I am thankful that my sister and her girls are able to visit often enough that our kids feel like they get to grow up together, and that she and I remain closer than ever.

I am thankful for a beloved group of close friends who make every gathering a homecoming of sorts, and a rejuvenation for the soul.

I am thankful for an amicable partnership with my ex-husband in raising our kids with their best interests at heart.

I am thankful for teachers who have genuine spirits and positive influences as they help guide my children along their educational paths.

I am thankful for a home to live in in this tough economy, and more than enough food to feed my family, and plenty of clothes to keep us warm through the winter.

I am thankful to have a job in a time when the unemployment rate is frighteningly high.

I am thankful for friends at work who make my job a pleasant place to be.

I am thankful for students who make it a joy to go to work most days.

I am thankful for the technology we have that allows us to connect and reconnect with loved ones and friends old and new.

I am thankful to see random acts of kindness, small courtesies, smiles for strangers, and willingness to help those in need still alive and well in our world. Sometimes you have to look for them, but they're there.

I am thankful for a generally positive and optimistic outlook, which helps me choose to seek out the good in circumstances that come my way.




Wednesday, November 25, 2009

Road Trip!

November 25, 2009

I love family vacations--I think my kids are pretty fabulous people to hang out with. But every once in awhile, (and believe me, it's been way too long!) what I really want is a get-away for just Doug and me. This past weekend, the kids were with their dad, so we decided to jump in the car and head to the Bay Area to visit some of our favorite people in the world.
Often when we visit David and Carrie and Freya, we go out to eat, we run around town a bit, take walks--pretty low key and incredibly relaxing. This time, though, we didn't even leave their place the whole weekend; we just reveled in the company, the conversation, and the comfort of people we are truly at home with no matter what we're doing together. We were thrilled that Clarke, a long-time friend to us all, was able to come spend Saturday night with us.
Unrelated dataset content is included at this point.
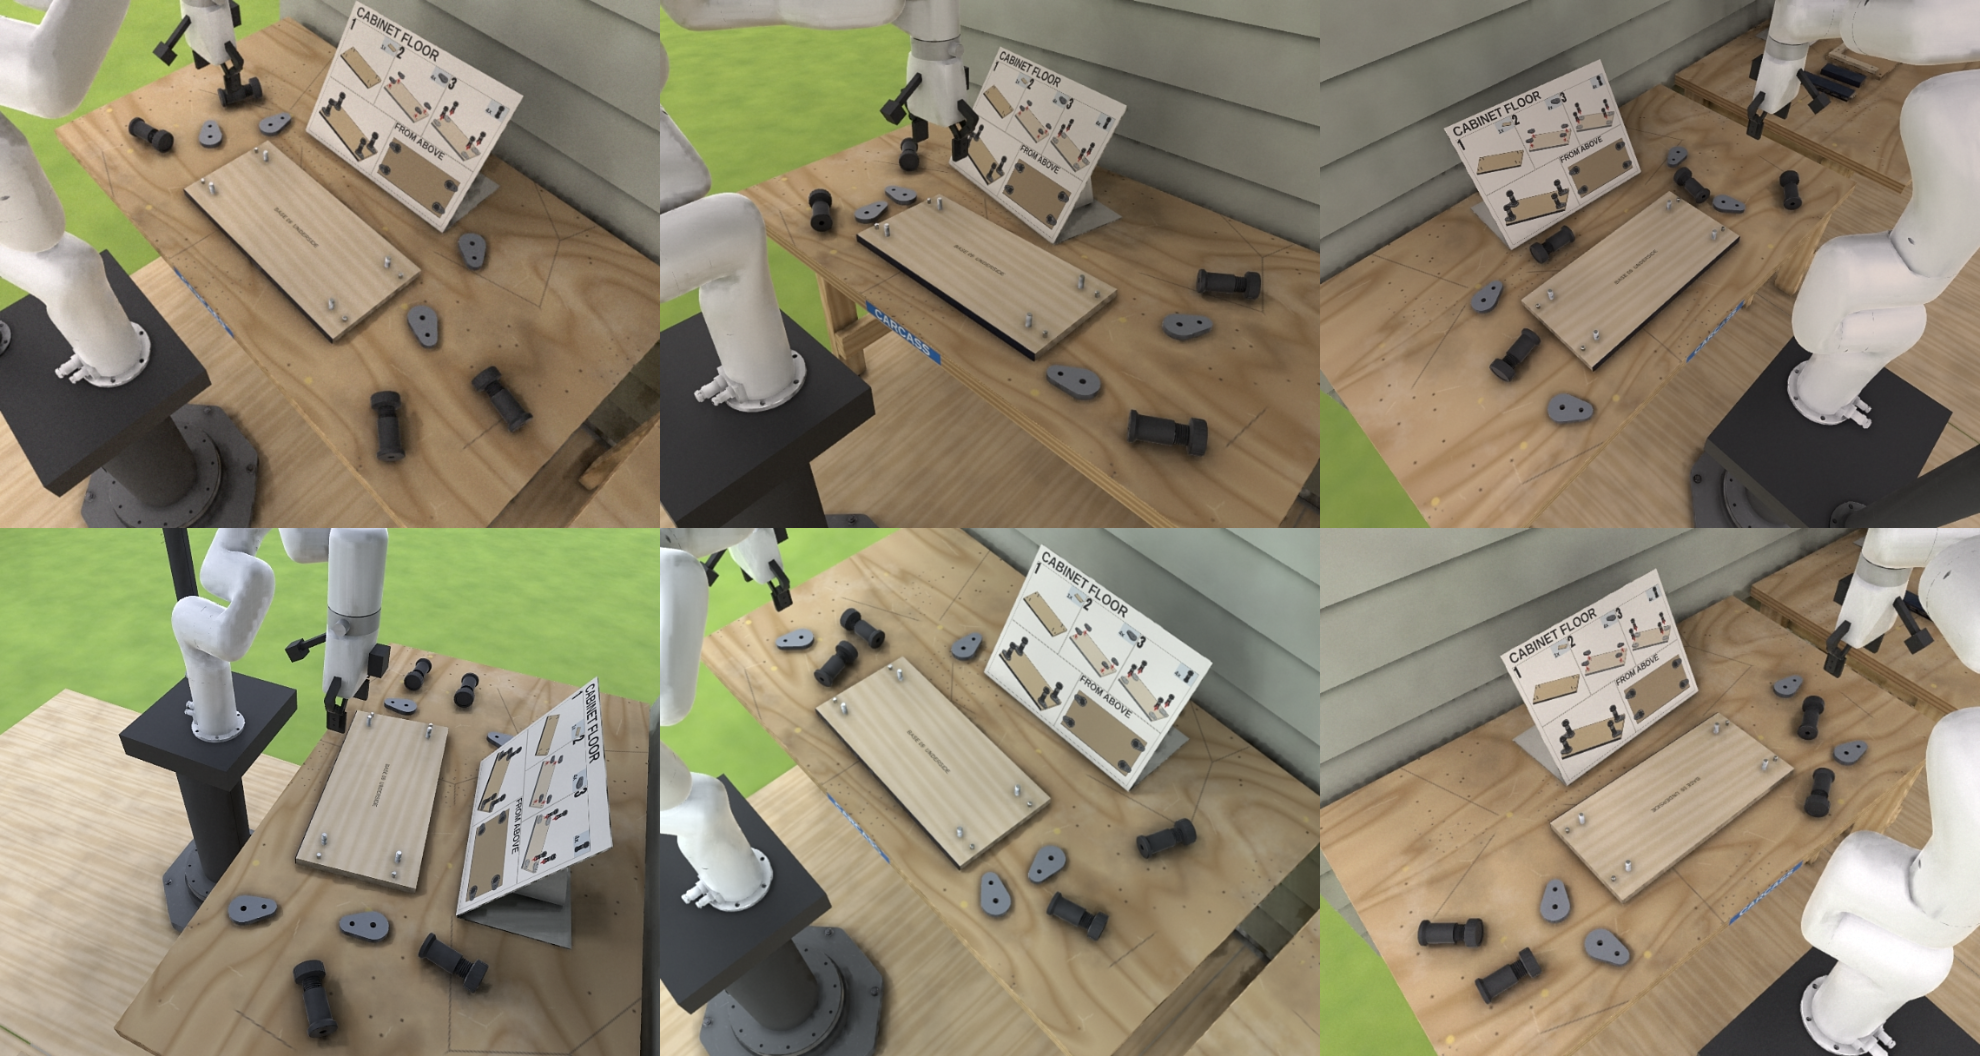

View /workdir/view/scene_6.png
I adore Clarke--he's got such a beautiful soul--and even though we don't get to see him nearly often enough, whenever we see him it's like no time at all has passed.

Sunday night Carrie made us all dinner (after she worked all day, no less!) and we got to hang out with more of our extended, extra family--Laurie, Mitchelle, and Gryphon. There was much giggling and playing and chatting and laughing. The kids had a great time, too--ha ha! Gryphon has such a beautifully infectious smile, and Freya's eyes just magically light up when she's happy. I just loved playing with them and watching them play with each other.
I always look forward to spending time with David and Carrie. The four of us just have such an easy, familiar rapport, as if we've known each other for many lives. And my goodness, I've loved seeing how amazing they are as parents, too. Carrie absolutely comes alive in the presence of her daughter--it's magical and palpable. She is the kind of mom I try to be (but am not always successful in the attempt). And David's eyes and smile are filled with love whenever he sees Freya; he's such a big playful teddy bear with her.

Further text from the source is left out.